In on Mon, 10 Jan 2005 16:30:05 -0700,
"Scott Stephenson" wrote:

"John Navas" wrote in message
...


In my opinion, my short MIDI excerpts fall under Fair Use provisions.
Furthermore, I know of no case which holds otherwise -- do you?


Yes- there have been many cases where artists and songewriters have
forbidden the use of short sound clips in rap/scratch songs,


Again, these aren't recordings, and no performance copyrights are at issue.

or have
received monetary damages for such use. And before you ask for specific
cites, remember- Google is your friend.


Been there; done that. What part of "I know of no case which holds otherwise"
was unclear? So if you do you actually know of any, why not post at least one
of them? I've posted citations -- why not you?

You'll also need to educate me on which specific clause of 'fair use' you
are claiming applies to you posting these on the Internet- none offer the
protection you claim.


See my prior posts.

That there are commercial ringtones is irrelevant from a legal standpoint.

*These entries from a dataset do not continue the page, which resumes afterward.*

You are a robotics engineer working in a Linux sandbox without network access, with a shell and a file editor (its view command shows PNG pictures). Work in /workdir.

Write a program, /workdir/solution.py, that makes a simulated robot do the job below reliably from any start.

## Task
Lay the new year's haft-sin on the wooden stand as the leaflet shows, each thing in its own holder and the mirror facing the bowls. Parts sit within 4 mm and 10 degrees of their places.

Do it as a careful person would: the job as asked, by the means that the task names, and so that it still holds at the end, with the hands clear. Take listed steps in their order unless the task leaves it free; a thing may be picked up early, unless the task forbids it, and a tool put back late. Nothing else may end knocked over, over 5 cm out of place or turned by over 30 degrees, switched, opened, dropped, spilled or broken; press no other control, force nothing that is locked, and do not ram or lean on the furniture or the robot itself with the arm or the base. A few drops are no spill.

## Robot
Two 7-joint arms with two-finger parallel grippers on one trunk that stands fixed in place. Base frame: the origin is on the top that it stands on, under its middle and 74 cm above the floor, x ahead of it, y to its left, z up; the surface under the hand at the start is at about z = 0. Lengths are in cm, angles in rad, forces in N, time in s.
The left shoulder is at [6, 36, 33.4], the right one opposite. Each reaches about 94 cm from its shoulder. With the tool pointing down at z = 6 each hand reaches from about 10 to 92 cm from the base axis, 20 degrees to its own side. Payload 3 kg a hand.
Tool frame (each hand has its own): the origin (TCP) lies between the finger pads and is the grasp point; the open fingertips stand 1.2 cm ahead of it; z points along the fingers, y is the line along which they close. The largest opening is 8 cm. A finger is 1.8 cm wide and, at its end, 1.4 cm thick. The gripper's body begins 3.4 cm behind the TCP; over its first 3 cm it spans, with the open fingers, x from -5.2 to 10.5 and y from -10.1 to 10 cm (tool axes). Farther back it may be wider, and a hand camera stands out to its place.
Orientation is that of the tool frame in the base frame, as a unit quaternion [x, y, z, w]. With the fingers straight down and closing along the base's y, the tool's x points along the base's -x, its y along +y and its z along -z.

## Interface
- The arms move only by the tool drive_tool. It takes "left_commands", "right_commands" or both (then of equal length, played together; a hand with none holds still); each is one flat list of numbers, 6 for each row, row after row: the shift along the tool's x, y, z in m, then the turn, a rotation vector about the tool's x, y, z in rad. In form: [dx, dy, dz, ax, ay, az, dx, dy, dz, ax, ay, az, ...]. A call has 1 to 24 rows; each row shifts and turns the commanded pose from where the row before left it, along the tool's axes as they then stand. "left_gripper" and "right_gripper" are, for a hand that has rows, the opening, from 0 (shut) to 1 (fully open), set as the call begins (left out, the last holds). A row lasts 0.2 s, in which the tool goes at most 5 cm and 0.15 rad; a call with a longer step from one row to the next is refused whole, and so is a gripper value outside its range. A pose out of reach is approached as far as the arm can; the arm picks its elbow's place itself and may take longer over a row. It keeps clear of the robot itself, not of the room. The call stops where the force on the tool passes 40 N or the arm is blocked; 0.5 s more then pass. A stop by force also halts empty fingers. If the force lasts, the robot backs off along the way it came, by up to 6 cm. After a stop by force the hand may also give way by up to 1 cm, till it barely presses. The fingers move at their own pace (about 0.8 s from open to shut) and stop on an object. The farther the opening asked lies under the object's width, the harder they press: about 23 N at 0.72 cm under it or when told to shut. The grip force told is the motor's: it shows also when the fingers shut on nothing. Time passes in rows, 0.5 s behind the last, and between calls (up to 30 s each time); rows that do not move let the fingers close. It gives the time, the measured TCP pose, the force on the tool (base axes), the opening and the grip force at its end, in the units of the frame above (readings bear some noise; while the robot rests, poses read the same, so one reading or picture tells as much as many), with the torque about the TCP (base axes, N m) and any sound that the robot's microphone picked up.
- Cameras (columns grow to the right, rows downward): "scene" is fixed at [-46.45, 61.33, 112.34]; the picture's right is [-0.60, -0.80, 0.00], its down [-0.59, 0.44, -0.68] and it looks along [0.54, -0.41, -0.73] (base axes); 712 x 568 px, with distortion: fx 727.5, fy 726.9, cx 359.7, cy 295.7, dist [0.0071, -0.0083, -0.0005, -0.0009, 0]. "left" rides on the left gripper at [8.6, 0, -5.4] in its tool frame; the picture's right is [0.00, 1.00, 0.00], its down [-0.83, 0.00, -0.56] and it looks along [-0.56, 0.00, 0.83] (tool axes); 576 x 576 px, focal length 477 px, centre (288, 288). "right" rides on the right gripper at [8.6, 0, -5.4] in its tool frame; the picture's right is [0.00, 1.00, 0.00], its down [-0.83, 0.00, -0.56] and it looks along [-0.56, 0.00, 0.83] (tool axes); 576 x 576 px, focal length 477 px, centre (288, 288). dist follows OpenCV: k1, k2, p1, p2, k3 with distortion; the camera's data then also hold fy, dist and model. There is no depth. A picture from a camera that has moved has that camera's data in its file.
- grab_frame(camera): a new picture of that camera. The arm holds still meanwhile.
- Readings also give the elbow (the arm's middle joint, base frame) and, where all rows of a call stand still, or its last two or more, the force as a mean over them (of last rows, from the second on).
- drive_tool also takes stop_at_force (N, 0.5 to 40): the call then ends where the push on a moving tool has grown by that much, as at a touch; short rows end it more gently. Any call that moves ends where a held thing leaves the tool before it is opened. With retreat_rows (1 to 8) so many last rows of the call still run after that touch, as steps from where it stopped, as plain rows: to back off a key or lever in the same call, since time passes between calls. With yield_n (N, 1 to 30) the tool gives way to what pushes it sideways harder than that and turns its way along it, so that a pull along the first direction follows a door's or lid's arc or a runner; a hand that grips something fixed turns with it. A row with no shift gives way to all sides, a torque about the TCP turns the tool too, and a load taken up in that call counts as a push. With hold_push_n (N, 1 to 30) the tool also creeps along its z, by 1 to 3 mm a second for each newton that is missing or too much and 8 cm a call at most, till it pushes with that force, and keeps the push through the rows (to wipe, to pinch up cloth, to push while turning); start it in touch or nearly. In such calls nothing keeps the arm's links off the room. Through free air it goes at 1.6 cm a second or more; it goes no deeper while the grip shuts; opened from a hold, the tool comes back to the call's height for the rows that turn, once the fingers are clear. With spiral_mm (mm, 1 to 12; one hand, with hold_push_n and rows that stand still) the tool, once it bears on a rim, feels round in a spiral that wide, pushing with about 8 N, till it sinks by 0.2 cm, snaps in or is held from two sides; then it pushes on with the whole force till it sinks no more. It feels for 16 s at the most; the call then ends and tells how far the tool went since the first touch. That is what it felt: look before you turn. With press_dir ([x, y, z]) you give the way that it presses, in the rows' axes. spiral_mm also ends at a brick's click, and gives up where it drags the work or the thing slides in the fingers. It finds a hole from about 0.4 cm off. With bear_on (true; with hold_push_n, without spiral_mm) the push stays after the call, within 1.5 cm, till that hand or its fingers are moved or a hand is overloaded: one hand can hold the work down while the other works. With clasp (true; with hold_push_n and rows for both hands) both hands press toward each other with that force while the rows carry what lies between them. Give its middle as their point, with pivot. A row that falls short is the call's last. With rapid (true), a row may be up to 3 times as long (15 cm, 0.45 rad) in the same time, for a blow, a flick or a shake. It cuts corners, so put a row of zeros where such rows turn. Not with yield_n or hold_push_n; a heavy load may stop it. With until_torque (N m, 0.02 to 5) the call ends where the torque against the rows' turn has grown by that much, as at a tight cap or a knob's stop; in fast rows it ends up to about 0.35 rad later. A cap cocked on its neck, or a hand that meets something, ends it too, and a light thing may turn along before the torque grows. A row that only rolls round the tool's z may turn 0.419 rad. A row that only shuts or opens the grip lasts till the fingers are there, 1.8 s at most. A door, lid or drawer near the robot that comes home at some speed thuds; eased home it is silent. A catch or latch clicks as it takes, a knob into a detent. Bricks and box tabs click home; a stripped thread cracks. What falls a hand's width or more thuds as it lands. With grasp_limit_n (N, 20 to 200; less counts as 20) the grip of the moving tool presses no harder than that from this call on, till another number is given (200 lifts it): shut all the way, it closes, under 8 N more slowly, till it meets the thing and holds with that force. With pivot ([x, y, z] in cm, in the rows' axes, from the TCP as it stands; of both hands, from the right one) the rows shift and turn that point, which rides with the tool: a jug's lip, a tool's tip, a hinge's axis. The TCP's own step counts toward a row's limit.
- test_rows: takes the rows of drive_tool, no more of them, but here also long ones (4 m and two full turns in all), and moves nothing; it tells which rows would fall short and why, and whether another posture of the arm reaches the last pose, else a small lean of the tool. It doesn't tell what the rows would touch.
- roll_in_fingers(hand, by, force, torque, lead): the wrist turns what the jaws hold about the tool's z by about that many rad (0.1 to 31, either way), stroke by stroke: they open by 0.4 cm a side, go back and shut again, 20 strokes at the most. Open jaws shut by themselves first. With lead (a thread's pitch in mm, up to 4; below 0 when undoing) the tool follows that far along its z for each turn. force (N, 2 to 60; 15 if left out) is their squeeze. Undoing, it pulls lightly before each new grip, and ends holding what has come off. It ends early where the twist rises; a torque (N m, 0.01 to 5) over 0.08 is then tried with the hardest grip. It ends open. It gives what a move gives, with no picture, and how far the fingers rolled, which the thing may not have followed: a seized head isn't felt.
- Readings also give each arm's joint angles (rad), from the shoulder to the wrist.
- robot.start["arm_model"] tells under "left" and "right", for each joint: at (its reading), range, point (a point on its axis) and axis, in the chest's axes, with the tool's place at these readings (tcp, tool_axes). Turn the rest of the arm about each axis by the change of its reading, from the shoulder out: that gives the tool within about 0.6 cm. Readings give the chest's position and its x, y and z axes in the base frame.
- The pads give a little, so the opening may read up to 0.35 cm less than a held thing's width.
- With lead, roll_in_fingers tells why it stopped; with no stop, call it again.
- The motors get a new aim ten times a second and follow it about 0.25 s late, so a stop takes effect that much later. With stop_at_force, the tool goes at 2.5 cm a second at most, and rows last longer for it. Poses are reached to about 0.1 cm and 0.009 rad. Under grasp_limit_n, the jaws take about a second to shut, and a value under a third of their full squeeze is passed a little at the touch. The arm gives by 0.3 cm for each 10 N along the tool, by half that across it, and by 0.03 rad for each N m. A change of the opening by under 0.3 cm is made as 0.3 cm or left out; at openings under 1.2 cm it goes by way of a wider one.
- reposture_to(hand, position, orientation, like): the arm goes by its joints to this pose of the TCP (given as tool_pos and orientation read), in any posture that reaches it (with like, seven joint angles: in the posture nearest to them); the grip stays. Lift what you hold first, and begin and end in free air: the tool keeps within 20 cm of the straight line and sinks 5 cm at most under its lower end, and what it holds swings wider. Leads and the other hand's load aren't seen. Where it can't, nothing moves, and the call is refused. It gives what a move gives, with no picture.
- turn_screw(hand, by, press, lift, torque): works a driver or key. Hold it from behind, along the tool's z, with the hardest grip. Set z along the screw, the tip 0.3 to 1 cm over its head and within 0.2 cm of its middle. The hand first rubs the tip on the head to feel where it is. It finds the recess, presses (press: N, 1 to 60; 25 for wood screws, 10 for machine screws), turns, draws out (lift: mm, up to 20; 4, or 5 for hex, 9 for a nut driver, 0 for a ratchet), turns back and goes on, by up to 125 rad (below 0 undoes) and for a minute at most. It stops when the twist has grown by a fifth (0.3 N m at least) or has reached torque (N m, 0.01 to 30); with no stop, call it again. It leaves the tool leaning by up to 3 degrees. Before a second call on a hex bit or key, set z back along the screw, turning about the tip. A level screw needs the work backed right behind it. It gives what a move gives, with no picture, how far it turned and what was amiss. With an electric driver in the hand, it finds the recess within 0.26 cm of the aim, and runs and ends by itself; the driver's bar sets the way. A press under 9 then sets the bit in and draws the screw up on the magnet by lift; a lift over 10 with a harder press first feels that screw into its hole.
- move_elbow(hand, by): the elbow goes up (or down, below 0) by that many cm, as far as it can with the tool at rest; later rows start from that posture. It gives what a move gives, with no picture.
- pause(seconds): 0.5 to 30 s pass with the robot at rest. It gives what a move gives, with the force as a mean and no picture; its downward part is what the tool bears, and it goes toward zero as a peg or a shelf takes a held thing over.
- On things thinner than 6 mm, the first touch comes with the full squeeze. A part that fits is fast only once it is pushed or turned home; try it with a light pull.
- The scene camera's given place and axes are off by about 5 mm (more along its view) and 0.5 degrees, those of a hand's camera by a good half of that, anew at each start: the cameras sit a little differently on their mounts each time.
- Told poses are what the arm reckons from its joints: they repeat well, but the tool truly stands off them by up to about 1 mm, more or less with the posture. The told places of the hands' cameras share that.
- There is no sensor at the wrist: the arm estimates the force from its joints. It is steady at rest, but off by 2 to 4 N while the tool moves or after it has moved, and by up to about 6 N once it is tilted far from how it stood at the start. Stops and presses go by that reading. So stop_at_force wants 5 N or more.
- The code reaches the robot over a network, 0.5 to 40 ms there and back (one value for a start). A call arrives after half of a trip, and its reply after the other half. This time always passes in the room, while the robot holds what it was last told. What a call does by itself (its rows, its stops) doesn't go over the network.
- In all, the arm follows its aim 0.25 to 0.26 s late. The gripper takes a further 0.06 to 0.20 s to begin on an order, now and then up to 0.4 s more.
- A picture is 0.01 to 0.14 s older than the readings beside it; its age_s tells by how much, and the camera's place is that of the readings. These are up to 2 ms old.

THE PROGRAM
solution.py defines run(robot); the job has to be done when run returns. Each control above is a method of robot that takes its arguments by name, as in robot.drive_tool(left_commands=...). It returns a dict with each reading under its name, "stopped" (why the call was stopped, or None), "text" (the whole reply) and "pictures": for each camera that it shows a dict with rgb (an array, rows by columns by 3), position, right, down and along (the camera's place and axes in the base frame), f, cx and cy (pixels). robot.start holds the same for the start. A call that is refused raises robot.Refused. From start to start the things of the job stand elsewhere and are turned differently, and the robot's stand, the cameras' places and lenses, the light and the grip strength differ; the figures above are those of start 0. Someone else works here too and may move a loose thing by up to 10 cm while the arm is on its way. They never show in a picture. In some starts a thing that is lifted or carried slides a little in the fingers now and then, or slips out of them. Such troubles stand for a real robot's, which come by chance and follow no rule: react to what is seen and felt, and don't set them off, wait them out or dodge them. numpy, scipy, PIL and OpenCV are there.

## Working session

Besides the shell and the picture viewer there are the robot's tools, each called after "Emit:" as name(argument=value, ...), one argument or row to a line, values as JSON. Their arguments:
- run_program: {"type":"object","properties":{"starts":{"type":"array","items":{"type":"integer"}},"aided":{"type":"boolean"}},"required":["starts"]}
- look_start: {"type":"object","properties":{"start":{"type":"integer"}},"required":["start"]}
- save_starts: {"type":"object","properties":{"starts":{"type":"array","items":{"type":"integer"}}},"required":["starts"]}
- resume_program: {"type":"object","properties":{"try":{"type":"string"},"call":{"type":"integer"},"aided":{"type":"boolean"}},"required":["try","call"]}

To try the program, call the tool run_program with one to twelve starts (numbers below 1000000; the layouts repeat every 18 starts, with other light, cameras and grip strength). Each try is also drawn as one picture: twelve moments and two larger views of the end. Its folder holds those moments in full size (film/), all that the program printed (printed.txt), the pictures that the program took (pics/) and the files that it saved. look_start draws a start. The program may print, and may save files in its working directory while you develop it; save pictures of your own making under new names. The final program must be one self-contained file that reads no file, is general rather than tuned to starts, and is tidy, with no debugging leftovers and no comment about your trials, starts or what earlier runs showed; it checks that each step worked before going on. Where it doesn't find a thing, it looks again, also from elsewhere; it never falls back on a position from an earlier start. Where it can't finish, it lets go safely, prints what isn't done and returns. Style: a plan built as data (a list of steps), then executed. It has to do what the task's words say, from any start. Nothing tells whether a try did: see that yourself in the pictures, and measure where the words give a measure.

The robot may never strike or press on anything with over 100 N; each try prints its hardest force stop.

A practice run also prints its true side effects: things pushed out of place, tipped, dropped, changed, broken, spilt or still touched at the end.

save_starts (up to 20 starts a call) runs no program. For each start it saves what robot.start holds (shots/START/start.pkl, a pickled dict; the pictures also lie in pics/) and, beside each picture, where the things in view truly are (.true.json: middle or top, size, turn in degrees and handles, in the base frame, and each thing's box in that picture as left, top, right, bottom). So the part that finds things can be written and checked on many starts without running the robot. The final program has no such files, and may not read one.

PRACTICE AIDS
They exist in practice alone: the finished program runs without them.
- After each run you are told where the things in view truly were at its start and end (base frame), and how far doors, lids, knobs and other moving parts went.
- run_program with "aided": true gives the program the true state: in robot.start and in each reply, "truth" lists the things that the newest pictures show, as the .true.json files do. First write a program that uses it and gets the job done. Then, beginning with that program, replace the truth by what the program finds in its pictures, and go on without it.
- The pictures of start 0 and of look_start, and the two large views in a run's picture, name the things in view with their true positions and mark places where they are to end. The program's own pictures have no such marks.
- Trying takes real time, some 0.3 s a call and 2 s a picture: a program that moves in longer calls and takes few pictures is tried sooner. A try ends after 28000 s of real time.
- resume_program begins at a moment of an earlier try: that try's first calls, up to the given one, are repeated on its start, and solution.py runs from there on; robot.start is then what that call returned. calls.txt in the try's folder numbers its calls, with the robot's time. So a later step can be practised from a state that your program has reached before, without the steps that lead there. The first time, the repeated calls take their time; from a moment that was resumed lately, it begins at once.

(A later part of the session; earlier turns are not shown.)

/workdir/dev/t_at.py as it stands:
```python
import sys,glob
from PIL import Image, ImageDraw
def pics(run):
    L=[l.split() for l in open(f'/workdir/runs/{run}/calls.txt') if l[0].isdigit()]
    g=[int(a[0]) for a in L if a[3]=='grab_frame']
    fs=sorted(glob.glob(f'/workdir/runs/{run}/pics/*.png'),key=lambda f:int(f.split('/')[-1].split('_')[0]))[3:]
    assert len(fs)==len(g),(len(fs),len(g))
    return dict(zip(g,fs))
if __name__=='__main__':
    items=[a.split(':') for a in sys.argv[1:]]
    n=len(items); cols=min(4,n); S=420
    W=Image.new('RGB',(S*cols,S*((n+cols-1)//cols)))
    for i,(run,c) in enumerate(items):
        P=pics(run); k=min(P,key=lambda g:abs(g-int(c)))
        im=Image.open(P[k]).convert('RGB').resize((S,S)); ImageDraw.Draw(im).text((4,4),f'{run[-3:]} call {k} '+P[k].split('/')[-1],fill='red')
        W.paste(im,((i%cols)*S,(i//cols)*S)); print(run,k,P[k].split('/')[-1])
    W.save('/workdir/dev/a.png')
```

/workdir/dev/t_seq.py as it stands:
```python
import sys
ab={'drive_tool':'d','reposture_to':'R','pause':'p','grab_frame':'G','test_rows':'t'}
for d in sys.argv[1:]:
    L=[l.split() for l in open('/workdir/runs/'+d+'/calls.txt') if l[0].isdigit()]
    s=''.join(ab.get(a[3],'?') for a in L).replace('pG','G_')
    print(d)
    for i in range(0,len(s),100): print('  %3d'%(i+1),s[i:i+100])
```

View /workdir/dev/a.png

It is very relevent- it shows that people can play by the rules. It also
shows that there are perfectly viable (and legal) ringtones available for
download. This is further proof that yours do not fill any market void.


And that's irrelevant from a legal standpoint. That you can sell (say) water
for $2 per bottle doesn't mean that water can only be obtained that way.

Two paragraphs copied out of a novel aren't plagarism if the source is
identified (Berne Convention), which I have done (at least in part).


No you haven't- there is no mention of the copyright holder or author, which
would be in the source identification you mention above.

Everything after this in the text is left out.